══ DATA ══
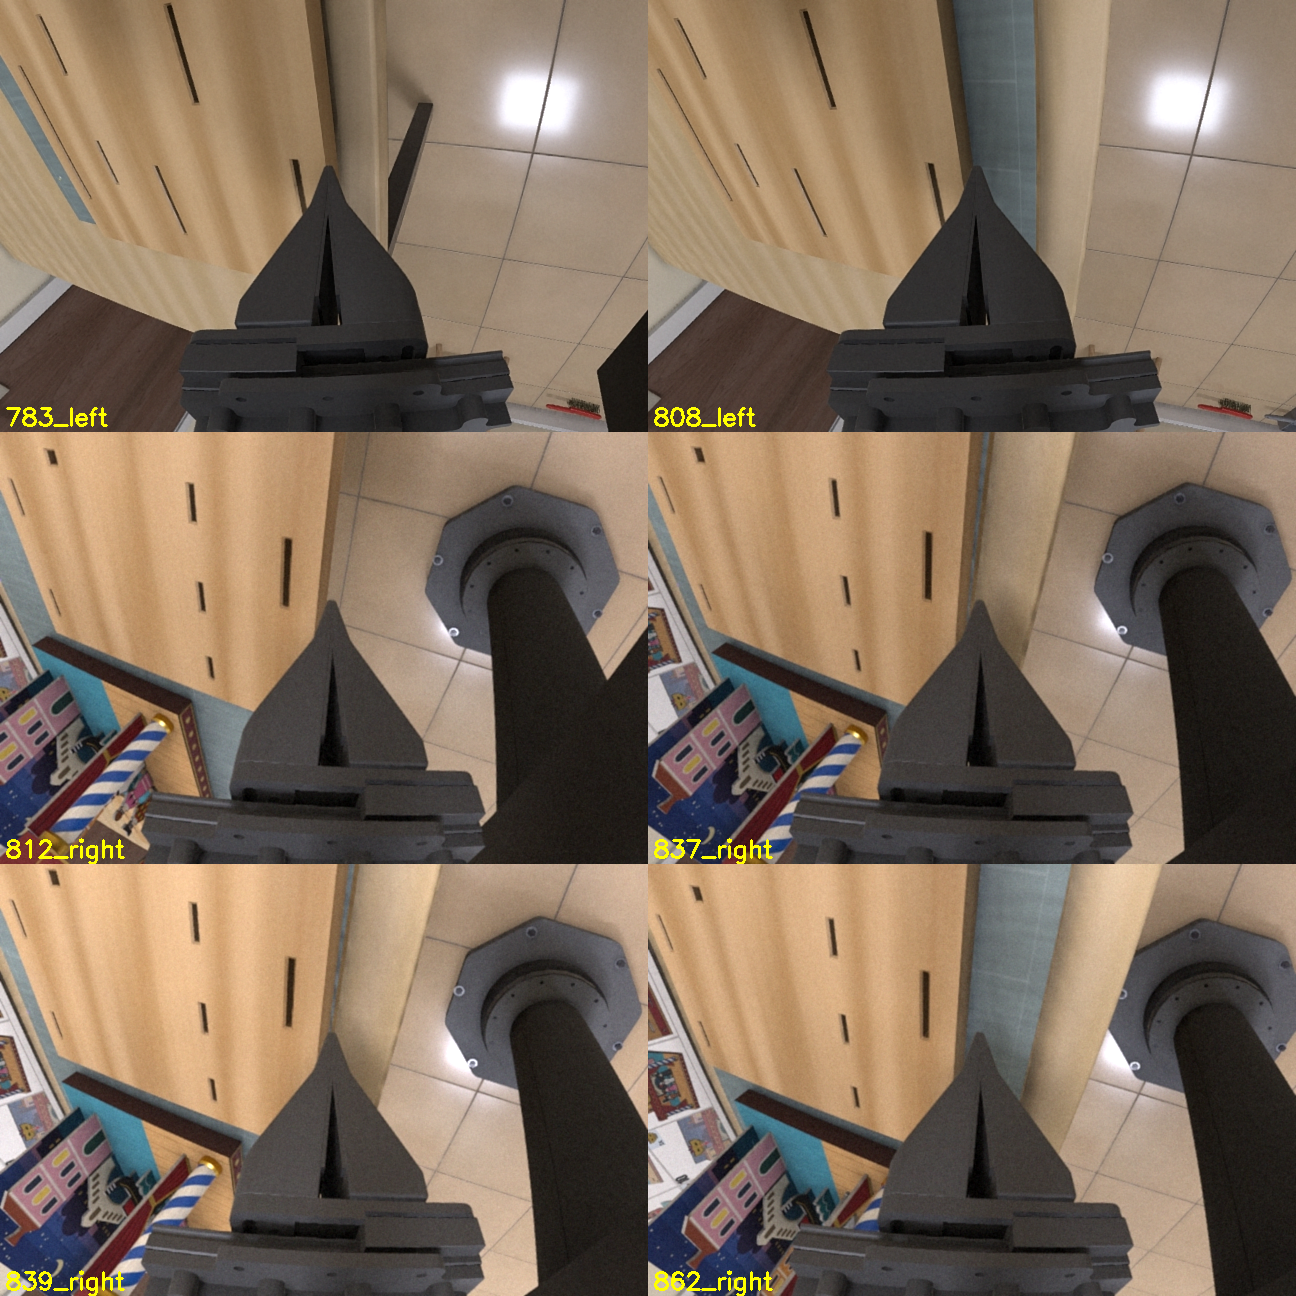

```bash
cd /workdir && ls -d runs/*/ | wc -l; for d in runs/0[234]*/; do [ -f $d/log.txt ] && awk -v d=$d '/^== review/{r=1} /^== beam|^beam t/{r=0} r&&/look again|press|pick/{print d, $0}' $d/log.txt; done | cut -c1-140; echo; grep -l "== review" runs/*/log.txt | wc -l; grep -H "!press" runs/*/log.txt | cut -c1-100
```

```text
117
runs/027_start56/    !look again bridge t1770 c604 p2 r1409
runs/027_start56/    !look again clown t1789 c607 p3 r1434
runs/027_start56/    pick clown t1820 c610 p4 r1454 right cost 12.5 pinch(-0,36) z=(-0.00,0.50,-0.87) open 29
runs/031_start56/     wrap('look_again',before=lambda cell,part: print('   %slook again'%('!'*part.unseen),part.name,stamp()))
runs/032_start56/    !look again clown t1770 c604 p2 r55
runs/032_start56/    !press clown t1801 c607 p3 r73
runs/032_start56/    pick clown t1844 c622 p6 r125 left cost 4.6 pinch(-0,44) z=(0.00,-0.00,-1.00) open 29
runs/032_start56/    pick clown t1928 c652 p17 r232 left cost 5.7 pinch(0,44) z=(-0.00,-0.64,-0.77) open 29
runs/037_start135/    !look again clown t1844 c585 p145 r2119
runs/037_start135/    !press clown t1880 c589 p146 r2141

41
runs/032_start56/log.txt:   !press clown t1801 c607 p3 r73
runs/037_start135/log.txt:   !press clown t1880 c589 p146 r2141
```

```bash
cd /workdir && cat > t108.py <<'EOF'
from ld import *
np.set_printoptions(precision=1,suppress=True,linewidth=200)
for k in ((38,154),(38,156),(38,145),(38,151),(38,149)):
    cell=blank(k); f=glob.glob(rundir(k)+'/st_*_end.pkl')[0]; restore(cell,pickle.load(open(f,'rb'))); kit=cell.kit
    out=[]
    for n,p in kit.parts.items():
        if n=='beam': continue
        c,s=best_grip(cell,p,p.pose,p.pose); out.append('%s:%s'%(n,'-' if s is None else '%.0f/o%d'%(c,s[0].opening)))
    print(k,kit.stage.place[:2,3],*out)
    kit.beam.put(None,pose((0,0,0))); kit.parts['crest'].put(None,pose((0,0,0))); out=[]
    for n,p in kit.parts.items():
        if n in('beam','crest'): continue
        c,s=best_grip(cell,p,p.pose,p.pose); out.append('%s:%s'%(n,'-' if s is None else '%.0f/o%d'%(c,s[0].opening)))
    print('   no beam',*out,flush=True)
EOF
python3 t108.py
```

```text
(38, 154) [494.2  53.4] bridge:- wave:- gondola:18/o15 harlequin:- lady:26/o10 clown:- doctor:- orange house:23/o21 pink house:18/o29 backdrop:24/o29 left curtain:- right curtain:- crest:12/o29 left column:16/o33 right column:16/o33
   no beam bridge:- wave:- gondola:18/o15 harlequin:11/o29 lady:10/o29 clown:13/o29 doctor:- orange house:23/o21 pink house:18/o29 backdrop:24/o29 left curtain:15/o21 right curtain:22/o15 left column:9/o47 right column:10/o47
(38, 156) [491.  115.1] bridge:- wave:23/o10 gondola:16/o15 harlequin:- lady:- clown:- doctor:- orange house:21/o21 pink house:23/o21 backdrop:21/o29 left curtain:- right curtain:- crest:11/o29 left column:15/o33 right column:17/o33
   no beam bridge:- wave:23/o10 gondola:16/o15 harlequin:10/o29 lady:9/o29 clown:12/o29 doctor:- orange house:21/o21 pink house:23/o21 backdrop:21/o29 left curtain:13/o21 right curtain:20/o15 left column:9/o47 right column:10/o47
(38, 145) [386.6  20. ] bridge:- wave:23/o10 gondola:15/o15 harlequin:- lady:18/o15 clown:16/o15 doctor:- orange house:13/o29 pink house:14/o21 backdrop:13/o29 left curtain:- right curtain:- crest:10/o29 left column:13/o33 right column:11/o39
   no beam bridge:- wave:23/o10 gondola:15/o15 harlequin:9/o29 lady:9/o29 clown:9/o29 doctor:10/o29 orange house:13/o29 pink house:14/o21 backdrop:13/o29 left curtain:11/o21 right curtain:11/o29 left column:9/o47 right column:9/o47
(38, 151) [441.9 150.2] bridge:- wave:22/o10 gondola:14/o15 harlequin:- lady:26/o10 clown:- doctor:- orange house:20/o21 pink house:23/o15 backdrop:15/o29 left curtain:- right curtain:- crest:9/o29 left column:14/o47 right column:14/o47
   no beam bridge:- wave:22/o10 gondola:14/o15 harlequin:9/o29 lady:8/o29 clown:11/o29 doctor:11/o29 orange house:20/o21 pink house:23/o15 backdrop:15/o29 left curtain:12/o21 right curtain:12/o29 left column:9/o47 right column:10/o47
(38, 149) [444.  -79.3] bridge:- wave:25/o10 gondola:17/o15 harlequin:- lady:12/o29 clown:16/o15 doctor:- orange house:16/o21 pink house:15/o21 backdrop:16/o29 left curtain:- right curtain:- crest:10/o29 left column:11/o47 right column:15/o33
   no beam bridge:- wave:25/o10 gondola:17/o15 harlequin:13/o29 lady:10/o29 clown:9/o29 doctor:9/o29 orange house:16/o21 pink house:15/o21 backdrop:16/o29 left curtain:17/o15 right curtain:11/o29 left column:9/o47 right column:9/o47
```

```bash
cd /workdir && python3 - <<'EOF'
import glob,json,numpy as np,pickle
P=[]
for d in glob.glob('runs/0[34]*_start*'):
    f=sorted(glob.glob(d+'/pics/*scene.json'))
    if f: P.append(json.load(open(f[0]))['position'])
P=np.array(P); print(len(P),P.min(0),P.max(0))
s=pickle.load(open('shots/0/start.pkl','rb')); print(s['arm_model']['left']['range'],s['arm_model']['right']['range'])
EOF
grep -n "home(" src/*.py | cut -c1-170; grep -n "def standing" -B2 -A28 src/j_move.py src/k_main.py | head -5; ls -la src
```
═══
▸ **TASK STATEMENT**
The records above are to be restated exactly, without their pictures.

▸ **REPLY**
```bash
cd /workdir && ls -d runs/*/ | wc -l; for d in runs/0[234]*/; do [ -f $d/log.txt ] && awk -v d=$d '/^== review/{r=1} /^== beam|^beam t/{r=0} r&&/look again|press|pick/{print d, $0}' $d/log.txt; done | cut -c1-140; echo; grep -l "== review" runs/*/log.txt | wc -l; grep -H "!press" runs/*/log.txt | cut -c1-100
```

```text
117
runs/027_start56/    !look again bridge t1770 c604 p2 r1409
runs/027_start56/    !look again clown t1789 c607 p3 r1434
runs/027_start56/    pick clown t1820 c610 p4 r1454 right cost 12.5 pinch(-0,36) z=(-0.00,0.50,-0.87) open 29
runs/031_start56/     wrap('look_again',before=lambda cell,part: print('   %slook again'%('!'*part.unseen),part.name,stamp()))
runs/032_start56/    !look again clown t1770 c604 p2 r55
runs/032_start56/    !press clown t1801 c607 p3 r73
runs/032_start56/    pick clown t1844 c622 p6 r125 left cost 4.6 pinch(-0,44) z=(0.00,-0.00,-1.00) open 29
runs/032_start56/    pick clown t1928 c652 p17 r232 left cost 5.7 pinch(0,44) z=(-0.00,-0.64,-0.77) open 29
runs/037_start135/    !look again clown t1844 c585 p145 r2119
runs/037_start135/    !press clown t1880 c589 p146 r2141

41
runs/032_start56/log.txt:   !press clown t1801 c607 p3 r73
runs/037_start135/log.txt:   !press clown t1880 c589 p146 r2141
```

```bash
cd /workdir && cat > t108.py <<'EOF'
from ld import *
np.set_printoptions(precision=1,suppress=True,linewidth=200)
for k in ((38,154),(38,156),(38,145),(38,151),(38,149)):
    cell=blank(k); f=glob.glob(rundir(k)+'/st_*_end.pkl')[0]; restore(cell,pickle.load(open(f,'rb'))); kit=cell.kit
    out=[]
    for n,p in kit.parts.items():
        if n=='beam': continue
        c,s=best_grip(cell,p,p.pose,p.pose); out.append('%s:%s'%(n,'-' if s is None else '%.0f/o%d'%(c,s[0].opening)))
    print(k,kit.stage.place[:2,3],*out)
    kit.beam.put(None,pose((0,0,0))); kit.parts['crest'].put(None,pose((0,0,0))); out=[]
    for n,p in kit.parts.items():
        if n in('beam','crest'): continue
        c,s=best_grip(cell,p,p.pose,p.pose); out.append('%s:%s'%(n,'-' if s is None else '%.0f/o%d'%(c,s[0].opening)))
    print('   no beam',*out,flush=True)
EOF
python3 t108.py
```

```text
(38, 154) [494.2  53.4] bridge:- wave:- gondola:18/o15 harlequin:- lady:26/o10 clown:- doctor:- orange house:23/o21 pink house:18/o29 backdrop:24/o29 left curtain:- right curtain:- crest:12/o29 left column:16/o33 right column:16/o33
   no beam bridge:- wave:- gondola:18/o15 harlequin:11/o29 lady:10/o29 clown:13/o29 doctor:- orange house:23/o21 pink house:18/o29 backdrop:24/o29 left curtain:15/o21 right curtain:22/o15 left column:9/o47 right column:10/o47
(38, 156) [491.  115.1] bridge:- wave:23/o10 gondola:16/o15 harlequin:- lady:- clown:- doctor:- orange house:21/o21 pink house:23/o21 backdrop:21/o29 left curtain:- right curtain:- crest:11/o29 left column:15/o33 right column:17/o33
   no beam bridge:- wave:23/o10 gondola:16/o15 harlequin:10/o29 lady:9/o29 clown:12/o29 doctor:- orange house:21/o21 pink house:23/o21 backdrop:21/o29 left curtain:13/o21 right curtain:20/o15 left column:9/o47 right column:10/o47
(38, 145) [386.6  20. ] bridge:- wave:23/o10 gondola:15/o15 harlequin:- lady:18/o15 clown:16/o15 doctor:- orange house:13/o29 pink house:14/o21 backdrop:13/o29 left curtain:- right curtain:- crest:10/o29 left column:13/o33 right column:11/o39
   no beam bridge:- wave:23/o10 gondola:15/o15 harlequin:9/o29 lady:9/o29 clown:9/o29 doctor:10/o29 orange house:13/o29 pink house:14/o21 backdrop:13/o29 left curtain:11/o21 right curtain:11/o29 left column:9/o47 right column:9/o47
(38, 151) [441.9 150.2] bridge:- wave:22/o10 gondola:14/o15 harlequin:- lady:26/o10 clown:- doctor:- orange house:20/o21 pink house:23/o15 backdrop:15/o29 left curtain:- right curtain:- crest:9/o29 left column:14/o47 right column:14/o47
   no beam bridge:- wave:22/o10 gondola:14/o15 harlequin:9/o29 lady:8/o29 clown:11/o29 doctor:11/o29 orange house:20/o21 pink house:23/o15 backdrop:15/o29 left curtain:12/o21 right curtain:12/o29 left column:9/o47 right column:10/o47
(38, 149) [444.  -79.3] bridge:- wave:25/o10 gondola:17/o15 harlequin:- lady:12/o29 clown:16/o15 doctor:- orange house:16/o21 pink house:15/o21 backdrop:16/o29 left curtain:- right curtain:- crest:10/o29 left column:11/o47 right column:15/o33
   no beam bridge:- wave:25/o10 gondola:17/o15 harlequin:13/o29 lady:10/o29 clown:9/o29 doctor:9/o29 orange house:16/o21 pink house:15/o21 backdrop:16/o29 left curtain:17/o15 right curtain:11/o29 left column:9/o47 right column:9/o47
```

```bash
cd /workdir && python3 - <<'EOF'
import glob,json,numpy as np,pickle
P=[]
for d in glob.glob('runs/0[34]*_start*'):
    f=sorted(glob.glob(d+'/pics/*scene.json'))
    if f: P.append(json.load(open(f[0]))['position'])
P=np.array(P); print(len(P),P.min(0),P.max(0))
s=pickle.load(open('shots/0/start.pkl','rb')); print(s['arm_model']['left']['range'],s['arm_model']['right']['range'])
EOF
grep -n "home(" src/*.py | cut -c1-170; grep -n "def standing" -B2 -A28 src/j_move.py src/k_main.py | head -5; ls -la src
```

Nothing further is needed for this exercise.